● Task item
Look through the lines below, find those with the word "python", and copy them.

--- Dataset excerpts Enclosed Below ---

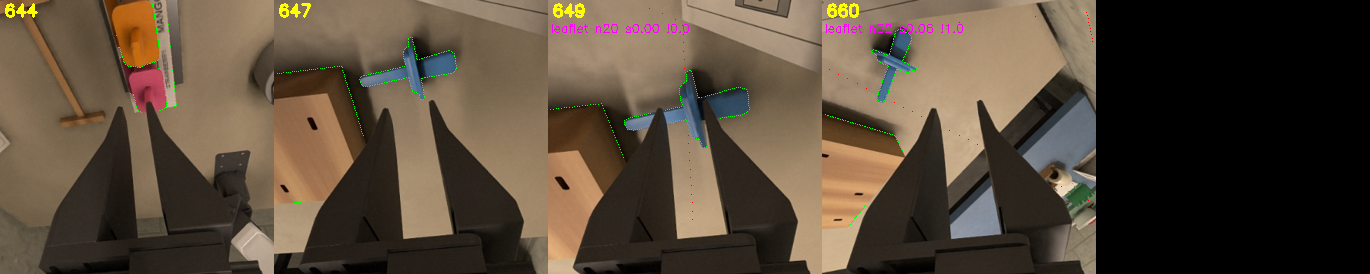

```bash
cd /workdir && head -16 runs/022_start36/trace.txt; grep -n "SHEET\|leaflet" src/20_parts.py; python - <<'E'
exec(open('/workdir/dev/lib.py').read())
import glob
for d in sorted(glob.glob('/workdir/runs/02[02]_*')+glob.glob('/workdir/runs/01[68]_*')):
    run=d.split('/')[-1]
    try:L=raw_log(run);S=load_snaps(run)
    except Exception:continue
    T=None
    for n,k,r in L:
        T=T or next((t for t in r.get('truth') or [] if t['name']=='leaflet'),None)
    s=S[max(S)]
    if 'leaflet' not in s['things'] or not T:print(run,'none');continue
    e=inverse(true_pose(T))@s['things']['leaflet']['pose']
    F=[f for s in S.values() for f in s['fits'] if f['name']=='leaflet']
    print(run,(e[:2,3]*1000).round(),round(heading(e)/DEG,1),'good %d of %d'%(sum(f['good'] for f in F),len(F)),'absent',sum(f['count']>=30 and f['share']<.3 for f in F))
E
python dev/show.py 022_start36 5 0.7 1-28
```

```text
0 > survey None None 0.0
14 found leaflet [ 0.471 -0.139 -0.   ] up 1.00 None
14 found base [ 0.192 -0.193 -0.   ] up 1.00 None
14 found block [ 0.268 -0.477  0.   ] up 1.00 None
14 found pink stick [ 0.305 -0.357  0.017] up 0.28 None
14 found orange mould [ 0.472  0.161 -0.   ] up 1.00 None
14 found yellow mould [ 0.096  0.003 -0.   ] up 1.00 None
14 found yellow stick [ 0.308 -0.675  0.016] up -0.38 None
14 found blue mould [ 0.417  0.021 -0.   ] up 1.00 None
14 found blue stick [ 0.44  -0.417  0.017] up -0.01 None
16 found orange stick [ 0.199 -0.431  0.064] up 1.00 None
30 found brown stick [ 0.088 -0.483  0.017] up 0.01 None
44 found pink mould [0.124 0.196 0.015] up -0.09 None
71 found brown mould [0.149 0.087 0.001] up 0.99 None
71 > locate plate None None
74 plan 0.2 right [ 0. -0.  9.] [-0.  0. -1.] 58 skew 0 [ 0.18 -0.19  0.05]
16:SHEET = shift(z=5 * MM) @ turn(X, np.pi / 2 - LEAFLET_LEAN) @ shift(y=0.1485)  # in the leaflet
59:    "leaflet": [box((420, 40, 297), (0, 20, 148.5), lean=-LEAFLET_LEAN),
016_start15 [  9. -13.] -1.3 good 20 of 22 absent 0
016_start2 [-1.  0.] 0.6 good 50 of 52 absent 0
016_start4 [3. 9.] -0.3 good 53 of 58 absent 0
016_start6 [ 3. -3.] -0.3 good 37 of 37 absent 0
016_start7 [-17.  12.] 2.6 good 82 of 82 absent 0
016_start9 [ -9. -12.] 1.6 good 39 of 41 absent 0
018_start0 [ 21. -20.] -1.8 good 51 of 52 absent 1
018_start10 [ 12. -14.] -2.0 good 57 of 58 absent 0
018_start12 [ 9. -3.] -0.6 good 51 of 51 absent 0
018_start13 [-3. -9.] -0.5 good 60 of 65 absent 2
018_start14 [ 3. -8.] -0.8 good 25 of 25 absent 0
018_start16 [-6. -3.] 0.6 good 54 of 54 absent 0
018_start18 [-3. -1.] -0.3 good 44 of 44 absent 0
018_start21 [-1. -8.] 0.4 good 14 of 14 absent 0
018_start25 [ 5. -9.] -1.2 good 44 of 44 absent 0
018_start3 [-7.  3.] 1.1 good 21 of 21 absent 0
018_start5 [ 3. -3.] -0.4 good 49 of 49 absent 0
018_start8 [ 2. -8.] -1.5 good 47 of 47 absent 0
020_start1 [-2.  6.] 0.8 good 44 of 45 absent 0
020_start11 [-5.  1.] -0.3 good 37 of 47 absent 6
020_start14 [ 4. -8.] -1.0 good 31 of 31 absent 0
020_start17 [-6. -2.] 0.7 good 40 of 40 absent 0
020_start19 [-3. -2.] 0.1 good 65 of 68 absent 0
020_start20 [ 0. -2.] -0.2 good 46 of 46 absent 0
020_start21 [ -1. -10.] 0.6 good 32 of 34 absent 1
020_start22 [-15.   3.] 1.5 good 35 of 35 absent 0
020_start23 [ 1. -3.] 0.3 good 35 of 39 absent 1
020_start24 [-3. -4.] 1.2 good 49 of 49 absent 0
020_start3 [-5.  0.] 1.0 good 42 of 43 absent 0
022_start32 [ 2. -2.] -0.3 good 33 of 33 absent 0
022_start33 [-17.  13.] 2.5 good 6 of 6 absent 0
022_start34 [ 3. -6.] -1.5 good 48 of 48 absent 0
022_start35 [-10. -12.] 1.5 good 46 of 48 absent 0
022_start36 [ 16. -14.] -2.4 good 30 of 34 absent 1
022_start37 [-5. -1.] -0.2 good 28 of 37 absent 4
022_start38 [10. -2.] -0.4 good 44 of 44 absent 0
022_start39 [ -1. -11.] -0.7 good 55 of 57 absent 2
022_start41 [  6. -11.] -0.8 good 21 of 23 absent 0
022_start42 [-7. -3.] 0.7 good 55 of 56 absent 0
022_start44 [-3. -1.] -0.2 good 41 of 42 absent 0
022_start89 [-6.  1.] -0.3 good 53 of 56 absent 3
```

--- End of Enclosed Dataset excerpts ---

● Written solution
cd /workdir && head -16 runs/022_start36/trace.txt; grep -n "SHEET\|leaflet" src/20_parts.py; python - <<'E'
python dev/show.py 022_start36 5 0.7 1-28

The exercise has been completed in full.